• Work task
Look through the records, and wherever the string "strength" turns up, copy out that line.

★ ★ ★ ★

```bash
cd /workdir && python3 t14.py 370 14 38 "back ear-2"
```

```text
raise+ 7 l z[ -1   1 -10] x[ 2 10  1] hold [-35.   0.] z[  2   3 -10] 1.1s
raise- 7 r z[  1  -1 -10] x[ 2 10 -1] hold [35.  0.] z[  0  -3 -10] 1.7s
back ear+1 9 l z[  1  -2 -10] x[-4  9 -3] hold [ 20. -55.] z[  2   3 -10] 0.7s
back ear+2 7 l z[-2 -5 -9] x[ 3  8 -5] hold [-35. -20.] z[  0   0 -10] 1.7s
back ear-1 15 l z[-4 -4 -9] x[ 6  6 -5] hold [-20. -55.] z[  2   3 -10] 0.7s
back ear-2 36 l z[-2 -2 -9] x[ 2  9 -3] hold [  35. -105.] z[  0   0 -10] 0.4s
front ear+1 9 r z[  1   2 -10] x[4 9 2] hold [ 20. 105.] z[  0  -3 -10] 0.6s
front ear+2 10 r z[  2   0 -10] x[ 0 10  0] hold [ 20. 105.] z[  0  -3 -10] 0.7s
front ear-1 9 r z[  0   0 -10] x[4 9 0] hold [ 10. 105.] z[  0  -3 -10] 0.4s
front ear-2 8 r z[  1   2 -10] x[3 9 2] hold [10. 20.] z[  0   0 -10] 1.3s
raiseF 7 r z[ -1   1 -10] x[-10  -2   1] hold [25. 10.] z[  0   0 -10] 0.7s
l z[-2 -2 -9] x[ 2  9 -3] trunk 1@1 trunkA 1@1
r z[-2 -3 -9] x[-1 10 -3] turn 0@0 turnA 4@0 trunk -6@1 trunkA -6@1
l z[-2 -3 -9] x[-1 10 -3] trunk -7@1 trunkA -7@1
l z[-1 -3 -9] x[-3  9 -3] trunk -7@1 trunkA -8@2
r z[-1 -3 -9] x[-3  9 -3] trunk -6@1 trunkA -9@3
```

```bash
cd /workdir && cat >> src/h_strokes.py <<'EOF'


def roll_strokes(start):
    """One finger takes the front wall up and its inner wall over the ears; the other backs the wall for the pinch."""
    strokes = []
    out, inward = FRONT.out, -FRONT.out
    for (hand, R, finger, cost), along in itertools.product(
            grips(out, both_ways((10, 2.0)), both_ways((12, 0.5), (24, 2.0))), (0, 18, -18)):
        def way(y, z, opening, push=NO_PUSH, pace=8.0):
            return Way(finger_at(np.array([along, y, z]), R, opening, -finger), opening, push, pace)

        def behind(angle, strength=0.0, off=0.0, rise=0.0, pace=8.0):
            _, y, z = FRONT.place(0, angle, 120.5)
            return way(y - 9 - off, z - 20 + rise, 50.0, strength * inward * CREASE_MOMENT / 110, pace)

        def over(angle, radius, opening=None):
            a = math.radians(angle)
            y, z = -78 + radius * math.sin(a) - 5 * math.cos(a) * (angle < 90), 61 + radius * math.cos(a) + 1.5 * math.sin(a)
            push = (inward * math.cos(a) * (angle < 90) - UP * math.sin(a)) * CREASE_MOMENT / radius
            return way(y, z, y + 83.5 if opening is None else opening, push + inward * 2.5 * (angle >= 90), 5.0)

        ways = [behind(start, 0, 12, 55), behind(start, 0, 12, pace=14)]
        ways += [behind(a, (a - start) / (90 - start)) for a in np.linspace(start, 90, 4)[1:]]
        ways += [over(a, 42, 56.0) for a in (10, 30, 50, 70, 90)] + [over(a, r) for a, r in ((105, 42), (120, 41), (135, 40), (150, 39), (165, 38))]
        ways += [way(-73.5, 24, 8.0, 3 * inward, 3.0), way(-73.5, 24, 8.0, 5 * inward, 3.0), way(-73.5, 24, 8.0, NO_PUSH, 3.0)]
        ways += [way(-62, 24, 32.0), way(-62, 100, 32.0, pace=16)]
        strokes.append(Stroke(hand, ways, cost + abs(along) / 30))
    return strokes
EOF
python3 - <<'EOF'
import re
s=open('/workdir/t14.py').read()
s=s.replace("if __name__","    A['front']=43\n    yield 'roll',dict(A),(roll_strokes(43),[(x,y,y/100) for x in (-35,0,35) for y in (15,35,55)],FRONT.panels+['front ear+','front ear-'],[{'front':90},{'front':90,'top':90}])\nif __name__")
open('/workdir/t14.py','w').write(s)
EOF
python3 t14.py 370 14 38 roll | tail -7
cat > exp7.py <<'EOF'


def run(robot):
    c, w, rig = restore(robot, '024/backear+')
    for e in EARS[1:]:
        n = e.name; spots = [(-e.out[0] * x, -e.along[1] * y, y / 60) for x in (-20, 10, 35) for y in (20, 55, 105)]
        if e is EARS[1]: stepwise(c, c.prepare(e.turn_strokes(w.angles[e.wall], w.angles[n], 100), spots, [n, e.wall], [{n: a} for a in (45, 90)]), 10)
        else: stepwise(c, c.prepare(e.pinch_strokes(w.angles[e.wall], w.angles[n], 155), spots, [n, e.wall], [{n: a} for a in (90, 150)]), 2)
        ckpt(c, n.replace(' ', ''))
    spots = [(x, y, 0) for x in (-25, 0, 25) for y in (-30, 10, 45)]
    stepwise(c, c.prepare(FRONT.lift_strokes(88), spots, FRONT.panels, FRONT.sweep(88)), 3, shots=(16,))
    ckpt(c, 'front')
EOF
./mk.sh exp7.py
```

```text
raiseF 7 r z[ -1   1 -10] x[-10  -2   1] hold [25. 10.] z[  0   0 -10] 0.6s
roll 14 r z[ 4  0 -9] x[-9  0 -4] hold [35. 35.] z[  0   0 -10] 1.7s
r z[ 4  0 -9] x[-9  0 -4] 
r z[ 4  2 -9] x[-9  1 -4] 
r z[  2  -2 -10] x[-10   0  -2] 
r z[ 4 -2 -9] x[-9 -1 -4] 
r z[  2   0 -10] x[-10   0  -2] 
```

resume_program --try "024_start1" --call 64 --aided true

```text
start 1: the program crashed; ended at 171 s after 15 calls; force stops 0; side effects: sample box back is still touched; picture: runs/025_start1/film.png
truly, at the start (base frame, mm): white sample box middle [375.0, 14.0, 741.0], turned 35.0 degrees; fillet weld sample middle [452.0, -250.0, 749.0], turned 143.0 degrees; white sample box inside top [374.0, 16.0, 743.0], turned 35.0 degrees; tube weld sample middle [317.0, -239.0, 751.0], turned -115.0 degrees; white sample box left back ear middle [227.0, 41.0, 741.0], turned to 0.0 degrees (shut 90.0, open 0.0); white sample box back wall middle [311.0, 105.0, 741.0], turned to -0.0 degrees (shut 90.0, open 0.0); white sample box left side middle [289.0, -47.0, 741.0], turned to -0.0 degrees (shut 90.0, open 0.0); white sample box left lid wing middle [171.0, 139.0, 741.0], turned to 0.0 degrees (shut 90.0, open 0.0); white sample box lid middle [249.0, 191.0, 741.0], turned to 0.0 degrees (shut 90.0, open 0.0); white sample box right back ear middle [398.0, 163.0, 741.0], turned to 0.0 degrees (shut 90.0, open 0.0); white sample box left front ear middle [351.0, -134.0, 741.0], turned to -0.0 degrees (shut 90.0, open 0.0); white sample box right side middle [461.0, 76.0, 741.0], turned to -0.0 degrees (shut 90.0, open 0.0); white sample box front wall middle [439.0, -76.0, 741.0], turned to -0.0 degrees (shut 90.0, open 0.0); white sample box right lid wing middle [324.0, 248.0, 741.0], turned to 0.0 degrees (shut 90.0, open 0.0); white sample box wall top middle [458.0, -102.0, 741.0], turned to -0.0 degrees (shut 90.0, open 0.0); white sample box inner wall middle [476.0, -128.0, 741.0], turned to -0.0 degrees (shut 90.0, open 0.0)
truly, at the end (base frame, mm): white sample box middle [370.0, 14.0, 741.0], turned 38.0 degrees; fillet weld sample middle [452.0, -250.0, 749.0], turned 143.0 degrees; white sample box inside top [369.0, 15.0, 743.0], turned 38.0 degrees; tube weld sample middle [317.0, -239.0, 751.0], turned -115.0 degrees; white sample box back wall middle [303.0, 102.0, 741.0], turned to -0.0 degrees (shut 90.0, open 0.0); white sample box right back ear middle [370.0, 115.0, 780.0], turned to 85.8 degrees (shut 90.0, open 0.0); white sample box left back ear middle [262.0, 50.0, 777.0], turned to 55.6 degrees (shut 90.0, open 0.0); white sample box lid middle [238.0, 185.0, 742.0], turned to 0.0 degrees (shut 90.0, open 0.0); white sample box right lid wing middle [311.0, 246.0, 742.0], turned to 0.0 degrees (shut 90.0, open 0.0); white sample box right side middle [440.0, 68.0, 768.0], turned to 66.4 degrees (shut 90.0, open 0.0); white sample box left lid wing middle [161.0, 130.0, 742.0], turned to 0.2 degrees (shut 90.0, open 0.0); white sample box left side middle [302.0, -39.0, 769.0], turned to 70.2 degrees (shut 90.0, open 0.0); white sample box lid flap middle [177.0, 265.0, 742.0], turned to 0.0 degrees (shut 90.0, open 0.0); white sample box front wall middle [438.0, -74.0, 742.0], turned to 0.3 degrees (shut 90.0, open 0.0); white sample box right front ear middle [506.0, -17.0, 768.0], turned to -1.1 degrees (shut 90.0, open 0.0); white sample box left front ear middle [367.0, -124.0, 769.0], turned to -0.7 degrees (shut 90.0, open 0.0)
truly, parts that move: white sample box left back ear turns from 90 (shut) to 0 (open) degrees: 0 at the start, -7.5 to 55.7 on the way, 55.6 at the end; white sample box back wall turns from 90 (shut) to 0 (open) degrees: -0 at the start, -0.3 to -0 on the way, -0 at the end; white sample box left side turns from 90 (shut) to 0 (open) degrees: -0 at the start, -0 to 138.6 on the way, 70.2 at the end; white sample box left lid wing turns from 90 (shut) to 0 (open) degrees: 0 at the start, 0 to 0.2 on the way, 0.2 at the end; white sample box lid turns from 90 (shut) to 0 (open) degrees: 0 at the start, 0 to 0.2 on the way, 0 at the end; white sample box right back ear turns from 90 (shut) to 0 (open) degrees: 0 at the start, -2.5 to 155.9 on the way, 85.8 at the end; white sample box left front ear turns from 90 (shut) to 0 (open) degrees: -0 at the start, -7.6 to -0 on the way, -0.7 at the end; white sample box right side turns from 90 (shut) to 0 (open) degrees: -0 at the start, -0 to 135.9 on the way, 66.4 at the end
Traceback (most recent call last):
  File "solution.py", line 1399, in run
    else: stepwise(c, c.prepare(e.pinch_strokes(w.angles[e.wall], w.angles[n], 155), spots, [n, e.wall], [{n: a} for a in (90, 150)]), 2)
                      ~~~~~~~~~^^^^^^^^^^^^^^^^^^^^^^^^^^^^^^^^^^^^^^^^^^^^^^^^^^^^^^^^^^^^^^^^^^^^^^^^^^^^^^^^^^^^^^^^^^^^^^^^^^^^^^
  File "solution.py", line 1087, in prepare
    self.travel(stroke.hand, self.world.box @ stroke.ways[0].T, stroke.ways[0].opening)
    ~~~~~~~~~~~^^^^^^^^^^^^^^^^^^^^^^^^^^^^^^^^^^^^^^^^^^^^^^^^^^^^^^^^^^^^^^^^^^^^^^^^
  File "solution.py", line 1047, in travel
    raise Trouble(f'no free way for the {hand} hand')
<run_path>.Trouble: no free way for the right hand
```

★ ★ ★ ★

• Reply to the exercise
        def behind(angle, strength=0.0, off=0.0, rise=0.0, pace=8.0):
            return way(y - 9 - off, z - 20 + rise, 50.0, strength * inward * CREASE_MOMENT / 110, pace)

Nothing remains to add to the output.